O Sr. tem o poder e a obrigação de zelar pela integridade física e o direito a manifestação da população do estado de São Paulo. A atual política de violência executada pelo Comando da Polícia Militar faz o contrário: deixa as pessoas acuadas, gravemente feridas, com medo e caladas – atitudes antidemocráticas que, temos certeza, não é o modo como o senhor gostaria de ser conhecido na posteridade.
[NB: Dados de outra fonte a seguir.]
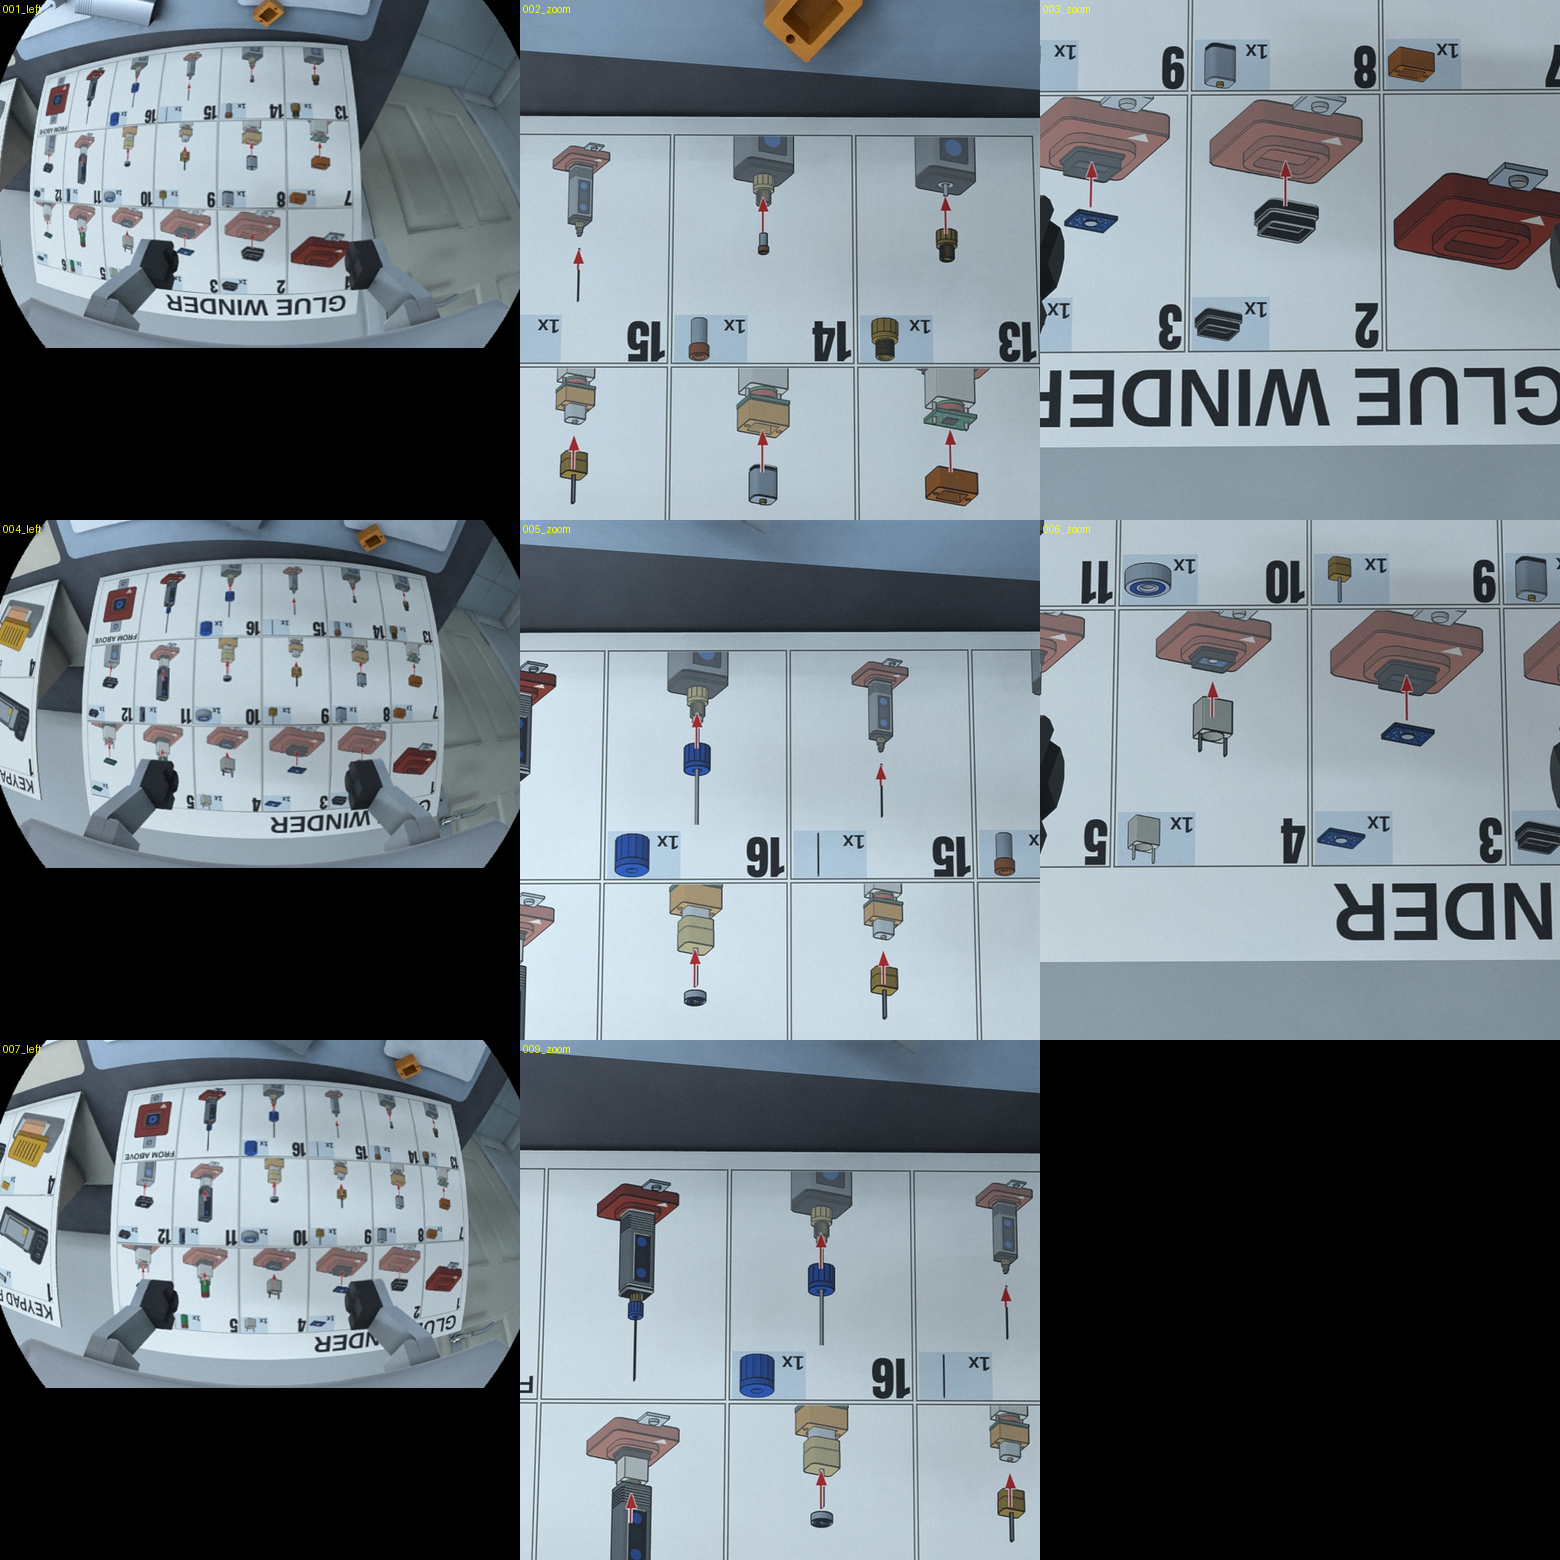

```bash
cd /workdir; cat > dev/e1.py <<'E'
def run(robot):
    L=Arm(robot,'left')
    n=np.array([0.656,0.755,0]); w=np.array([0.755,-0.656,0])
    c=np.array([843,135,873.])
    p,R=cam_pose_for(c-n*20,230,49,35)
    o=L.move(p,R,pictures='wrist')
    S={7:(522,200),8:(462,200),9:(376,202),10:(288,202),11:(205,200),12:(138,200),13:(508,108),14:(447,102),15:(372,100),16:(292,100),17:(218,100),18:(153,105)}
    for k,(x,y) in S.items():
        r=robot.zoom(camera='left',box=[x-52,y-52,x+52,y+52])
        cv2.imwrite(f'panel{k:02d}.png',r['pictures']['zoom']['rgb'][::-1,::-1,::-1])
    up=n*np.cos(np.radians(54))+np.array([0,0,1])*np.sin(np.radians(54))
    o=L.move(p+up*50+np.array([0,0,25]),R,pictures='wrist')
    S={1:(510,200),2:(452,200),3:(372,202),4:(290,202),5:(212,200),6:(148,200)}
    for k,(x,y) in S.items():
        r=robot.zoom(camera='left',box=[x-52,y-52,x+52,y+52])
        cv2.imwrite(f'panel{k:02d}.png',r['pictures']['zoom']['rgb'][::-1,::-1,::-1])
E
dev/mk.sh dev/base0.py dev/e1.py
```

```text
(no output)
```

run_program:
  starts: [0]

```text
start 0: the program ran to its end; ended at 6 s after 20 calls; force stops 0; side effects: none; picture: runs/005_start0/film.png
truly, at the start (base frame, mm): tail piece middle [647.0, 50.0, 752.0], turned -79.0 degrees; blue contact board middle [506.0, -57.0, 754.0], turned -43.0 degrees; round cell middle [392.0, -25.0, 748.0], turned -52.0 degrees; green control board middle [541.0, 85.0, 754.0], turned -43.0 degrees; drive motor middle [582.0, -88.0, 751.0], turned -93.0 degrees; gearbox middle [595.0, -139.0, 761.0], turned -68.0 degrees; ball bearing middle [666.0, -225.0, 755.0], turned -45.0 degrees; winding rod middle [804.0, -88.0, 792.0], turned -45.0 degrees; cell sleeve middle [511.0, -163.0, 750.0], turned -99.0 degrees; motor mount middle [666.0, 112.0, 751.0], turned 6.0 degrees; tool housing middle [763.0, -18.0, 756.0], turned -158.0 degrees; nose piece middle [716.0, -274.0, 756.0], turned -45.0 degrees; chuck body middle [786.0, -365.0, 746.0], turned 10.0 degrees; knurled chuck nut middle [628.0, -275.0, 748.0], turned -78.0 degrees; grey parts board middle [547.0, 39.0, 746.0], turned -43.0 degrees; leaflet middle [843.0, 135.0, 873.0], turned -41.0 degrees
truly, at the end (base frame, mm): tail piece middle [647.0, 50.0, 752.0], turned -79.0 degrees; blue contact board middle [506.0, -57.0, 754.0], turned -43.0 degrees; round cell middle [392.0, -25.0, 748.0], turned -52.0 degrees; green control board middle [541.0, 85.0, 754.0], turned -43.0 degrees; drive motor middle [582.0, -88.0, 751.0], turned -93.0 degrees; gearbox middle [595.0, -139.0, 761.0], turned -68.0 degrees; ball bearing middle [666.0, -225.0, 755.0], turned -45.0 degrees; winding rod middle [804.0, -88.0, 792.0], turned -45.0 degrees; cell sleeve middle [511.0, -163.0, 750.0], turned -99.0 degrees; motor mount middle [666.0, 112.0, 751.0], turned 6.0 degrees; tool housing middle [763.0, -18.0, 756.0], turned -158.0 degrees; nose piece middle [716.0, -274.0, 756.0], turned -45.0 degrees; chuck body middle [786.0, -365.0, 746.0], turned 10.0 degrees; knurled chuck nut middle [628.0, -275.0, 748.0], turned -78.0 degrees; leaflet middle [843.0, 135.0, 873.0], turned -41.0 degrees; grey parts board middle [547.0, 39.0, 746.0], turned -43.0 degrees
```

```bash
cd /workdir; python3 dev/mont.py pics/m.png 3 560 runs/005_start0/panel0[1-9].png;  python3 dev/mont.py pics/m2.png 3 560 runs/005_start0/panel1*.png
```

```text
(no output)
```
Por isso pedimos que repita e aprofunde a decisão já anunciada pelo Sr. no dia 17 de junho de 2013: proíba o uso de armas menos letais em operações da Polícia Militar (a saber, balas de borracha, bombas de gás lacrimogêneo, bombas de efeito moral, taser, spray de pimenta entre outras). No caso do gás lacrimogêneo, a Convenção sobre Armas Químicas, assinada por 165 países e ratificada pelo Brasil, proíbe desde 1993 seu uso em guerras.

A especialista Marisa Fefferman, doutora em psicologia pela Universidade de São Paulo, condena o uso de armas menos letais na democracia:

“Numa democracia, a priori, não se pode matar. Então eis a bala de borracha, que ressignifica o estado repressor, instala o medo nos movimentos sociais, escamoteia a violência contra aqueles que ousam desafiar alguns padrões estabelecidos.”

Não fique para a história como o governador repressor.